Bimota DB5S Motorcycle - The 12 Bikes of XXXMAS

Sensible Excess

By Tim Carrithers, Photography by Bimota

The Bimota badge has stood for many things since Valero Bianchi, Giuseppe Morri and some guy named Massimo Tamburini merged the first two letters of their last names to create it. Exclusivity. Individuality. Eccentricity. Joyous excess. The DB5S is all that. But if you hold your head just right and squint, there's a glint of sporting practicality in there too-more than you might expect from a $26,000 limited-production Italian wrist rocket. But like most adjectives, practicality is relative. Wielded with sufficient skill and the right inflection, it's surprisingly powerful. Especially when you're trying to coerce S. Claus into rolling one of these into your living room on Christmas morning.

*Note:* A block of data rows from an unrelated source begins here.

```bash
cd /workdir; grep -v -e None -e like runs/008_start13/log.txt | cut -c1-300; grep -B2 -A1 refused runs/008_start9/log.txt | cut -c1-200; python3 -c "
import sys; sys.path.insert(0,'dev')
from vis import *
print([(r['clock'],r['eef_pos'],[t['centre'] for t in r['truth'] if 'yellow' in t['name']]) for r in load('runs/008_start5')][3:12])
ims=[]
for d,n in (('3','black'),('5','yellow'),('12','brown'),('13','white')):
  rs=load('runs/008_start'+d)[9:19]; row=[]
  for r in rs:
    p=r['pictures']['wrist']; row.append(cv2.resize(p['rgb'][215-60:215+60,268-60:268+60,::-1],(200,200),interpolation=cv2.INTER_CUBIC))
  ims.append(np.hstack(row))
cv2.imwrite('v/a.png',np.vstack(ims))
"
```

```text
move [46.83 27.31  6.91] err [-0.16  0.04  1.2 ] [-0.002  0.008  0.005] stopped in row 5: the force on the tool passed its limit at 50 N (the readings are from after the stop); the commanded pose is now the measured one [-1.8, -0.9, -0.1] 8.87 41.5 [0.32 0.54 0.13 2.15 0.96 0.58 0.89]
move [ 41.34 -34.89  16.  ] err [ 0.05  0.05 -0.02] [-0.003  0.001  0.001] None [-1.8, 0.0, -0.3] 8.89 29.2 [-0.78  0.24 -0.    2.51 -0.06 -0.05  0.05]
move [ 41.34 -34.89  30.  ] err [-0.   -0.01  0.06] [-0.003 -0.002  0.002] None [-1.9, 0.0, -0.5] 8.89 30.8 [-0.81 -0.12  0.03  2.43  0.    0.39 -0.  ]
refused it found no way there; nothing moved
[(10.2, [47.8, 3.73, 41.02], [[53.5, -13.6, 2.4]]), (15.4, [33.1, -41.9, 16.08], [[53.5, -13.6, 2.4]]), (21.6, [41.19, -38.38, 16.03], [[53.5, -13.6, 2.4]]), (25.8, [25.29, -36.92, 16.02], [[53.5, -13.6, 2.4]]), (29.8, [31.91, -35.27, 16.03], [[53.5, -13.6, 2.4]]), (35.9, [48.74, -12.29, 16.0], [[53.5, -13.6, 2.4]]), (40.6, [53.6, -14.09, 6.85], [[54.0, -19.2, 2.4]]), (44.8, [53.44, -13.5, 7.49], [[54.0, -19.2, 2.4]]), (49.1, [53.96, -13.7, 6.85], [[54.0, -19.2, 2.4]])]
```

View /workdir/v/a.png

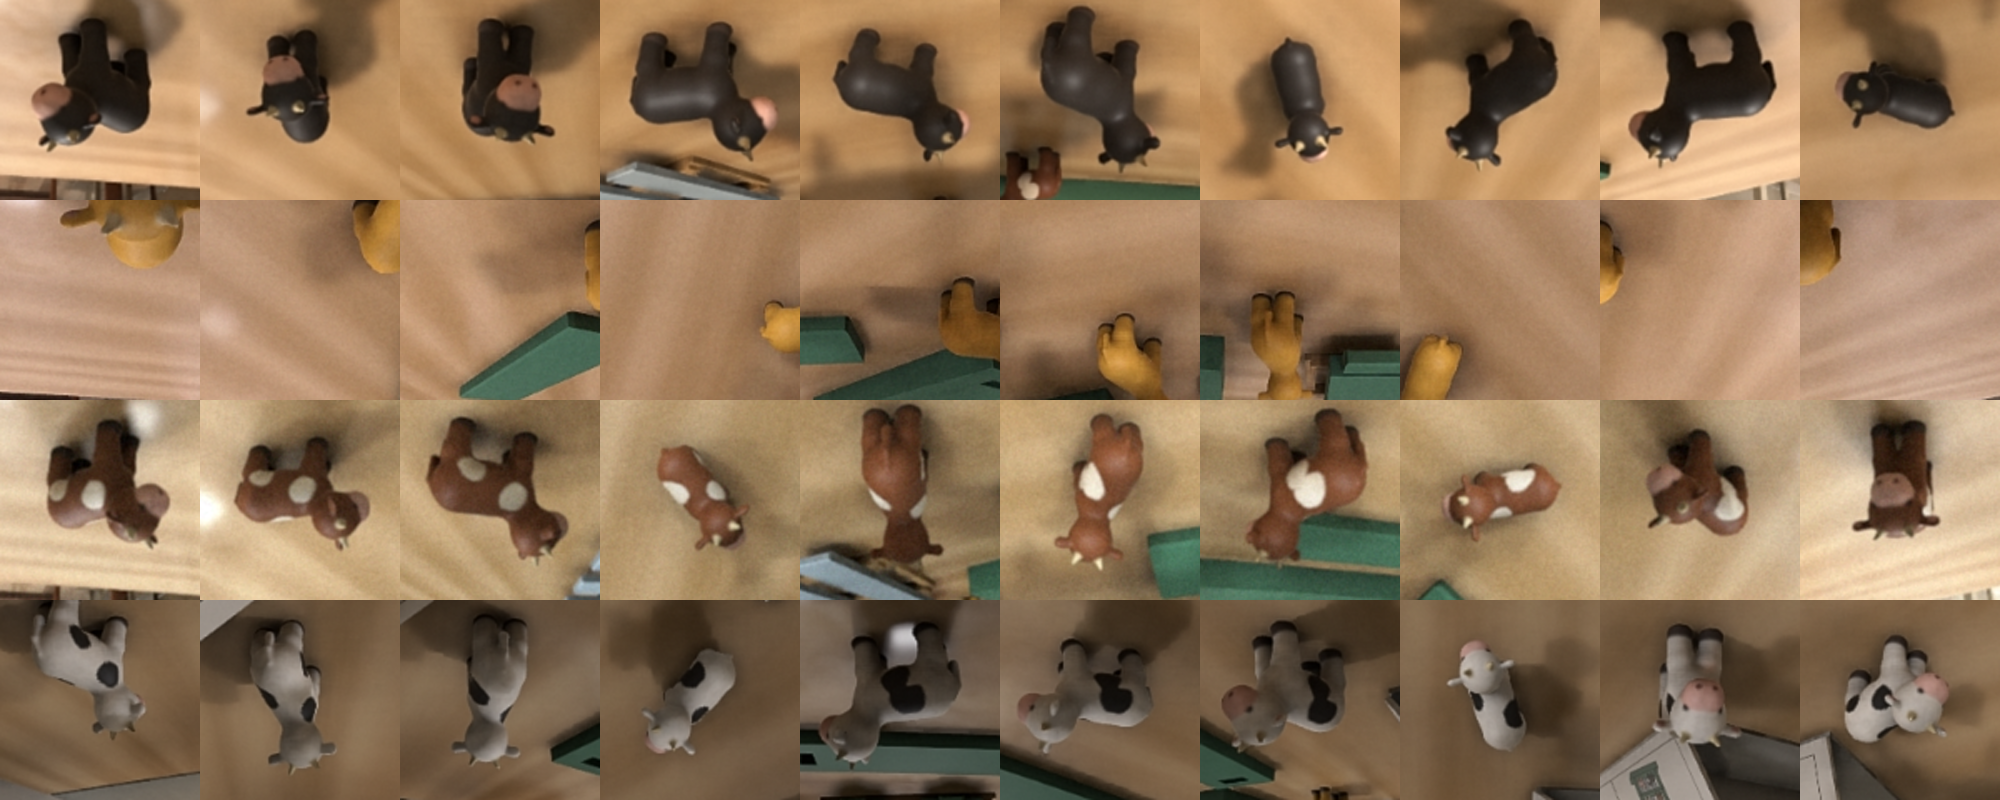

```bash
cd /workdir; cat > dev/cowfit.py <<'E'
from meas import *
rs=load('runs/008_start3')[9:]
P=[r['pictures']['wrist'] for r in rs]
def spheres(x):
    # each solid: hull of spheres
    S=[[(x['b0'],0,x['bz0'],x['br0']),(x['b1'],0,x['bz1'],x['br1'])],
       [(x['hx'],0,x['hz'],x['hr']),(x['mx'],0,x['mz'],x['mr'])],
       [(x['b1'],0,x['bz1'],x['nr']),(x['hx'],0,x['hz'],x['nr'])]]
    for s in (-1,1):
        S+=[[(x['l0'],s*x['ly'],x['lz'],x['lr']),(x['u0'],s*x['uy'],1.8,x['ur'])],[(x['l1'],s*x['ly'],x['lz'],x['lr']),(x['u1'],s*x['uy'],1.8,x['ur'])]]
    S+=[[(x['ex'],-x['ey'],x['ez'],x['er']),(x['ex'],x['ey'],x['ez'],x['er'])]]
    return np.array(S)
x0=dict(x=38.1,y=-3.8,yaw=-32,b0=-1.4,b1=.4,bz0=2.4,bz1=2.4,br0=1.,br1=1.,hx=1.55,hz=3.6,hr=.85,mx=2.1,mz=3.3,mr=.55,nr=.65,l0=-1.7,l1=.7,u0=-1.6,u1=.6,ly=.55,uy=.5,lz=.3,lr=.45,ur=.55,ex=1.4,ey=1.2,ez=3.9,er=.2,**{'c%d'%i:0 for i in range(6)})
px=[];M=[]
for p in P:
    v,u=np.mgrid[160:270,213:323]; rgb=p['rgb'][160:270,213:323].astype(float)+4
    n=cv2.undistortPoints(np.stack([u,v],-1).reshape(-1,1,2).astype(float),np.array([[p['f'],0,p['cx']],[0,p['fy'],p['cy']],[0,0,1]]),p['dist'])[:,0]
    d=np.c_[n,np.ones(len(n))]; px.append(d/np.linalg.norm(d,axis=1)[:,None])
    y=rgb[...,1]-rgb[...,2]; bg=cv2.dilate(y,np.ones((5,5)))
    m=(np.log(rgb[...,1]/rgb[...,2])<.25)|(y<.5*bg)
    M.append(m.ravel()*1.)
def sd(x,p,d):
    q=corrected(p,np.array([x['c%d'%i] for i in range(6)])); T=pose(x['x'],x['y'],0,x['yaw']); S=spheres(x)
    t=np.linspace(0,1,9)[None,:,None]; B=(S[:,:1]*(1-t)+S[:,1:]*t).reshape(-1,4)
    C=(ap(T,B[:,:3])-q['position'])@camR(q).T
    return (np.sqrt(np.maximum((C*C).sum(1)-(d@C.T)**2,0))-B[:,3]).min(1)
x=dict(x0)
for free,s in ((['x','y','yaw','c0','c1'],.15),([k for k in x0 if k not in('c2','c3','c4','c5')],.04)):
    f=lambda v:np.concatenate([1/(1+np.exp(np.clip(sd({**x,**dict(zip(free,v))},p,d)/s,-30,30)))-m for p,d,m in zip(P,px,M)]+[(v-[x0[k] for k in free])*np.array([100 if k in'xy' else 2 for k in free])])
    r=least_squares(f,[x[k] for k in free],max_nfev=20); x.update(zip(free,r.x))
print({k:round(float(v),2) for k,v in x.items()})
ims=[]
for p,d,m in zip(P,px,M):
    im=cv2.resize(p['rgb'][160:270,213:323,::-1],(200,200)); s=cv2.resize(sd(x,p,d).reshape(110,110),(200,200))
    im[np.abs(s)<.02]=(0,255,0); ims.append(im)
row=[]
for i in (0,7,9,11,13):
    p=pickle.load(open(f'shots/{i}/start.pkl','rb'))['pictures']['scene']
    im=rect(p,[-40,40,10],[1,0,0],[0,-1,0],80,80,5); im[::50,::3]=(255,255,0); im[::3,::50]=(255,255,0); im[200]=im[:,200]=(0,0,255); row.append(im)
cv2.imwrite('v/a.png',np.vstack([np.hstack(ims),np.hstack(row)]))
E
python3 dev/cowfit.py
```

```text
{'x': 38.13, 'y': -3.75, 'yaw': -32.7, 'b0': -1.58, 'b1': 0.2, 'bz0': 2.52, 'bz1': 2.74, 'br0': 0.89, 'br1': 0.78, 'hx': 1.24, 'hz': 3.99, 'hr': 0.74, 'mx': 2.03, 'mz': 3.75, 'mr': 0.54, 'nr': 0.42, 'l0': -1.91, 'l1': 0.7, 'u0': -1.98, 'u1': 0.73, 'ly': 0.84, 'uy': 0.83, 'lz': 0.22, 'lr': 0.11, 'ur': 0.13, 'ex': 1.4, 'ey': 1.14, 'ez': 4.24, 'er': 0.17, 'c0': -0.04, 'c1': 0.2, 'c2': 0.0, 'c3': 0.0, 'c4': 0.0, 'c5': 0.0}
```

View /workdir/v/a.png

Compared to a Diavolo Rosso or 1098R, it's a bargain. Okay, so it's also almost $10,000 more than a standard 1198 and not nearly as fast. Who cares? You'll meet a few dozen 1198s on any stretch of twisty pavement before seeing another DB5. Why? It's tragically underrated, and skewed toward the attainable end of any International Exotica Continuum. Most well-off sportbike fans cue up and go straight to the top of the food chain: DB7, DB6R, DB6 Delirio and maybe DB5R on a slow day at the office. That's sad, because to anyone lucky enough to have flung one through a series of bends, the simplest Bimota just might be the best.

It's all about balance. Ducati's venerable air-cooled 1078cc twin will not punt you into the next corner with the steam-catapult urgency of, say, a 1098R. But it will lay down a steady stream of midrange torque through the most deliciously convoluted corners on your map. When housed in Bimota's sharp-steering fusion of mitered steel tubes and billet-aluminum side-plates, the Desmodue lump turns that torque into enough cornering speed to leave infidels on overpowered Japanese literbikes wondering, "What was that thing?"

Slotting in just below the more warlike monoposto DB5R, the S evolved from Bimota's DB5 Mille. Weighing in at an alleged 392 pounds dry-19 lbs. heavier than the R-it comes with all the right stuff: fully adjustable 50mm Marzocchi fork followed by an Extreme Tech shock complete with remote spring-preload adjuster. On top of that, you have actual passenger accommodations. That's handy for carrying the occasional passenger, and crucial if said passenger's name appears next to yours on a joint checking account. Even if you never go farther than Starbucks two-up, one chunk of upholstered foam and two aluminum pillion pegs just might make the difference between deal and no deal when Santa's cursor comes to your name on the naughty/nice spreadsheet.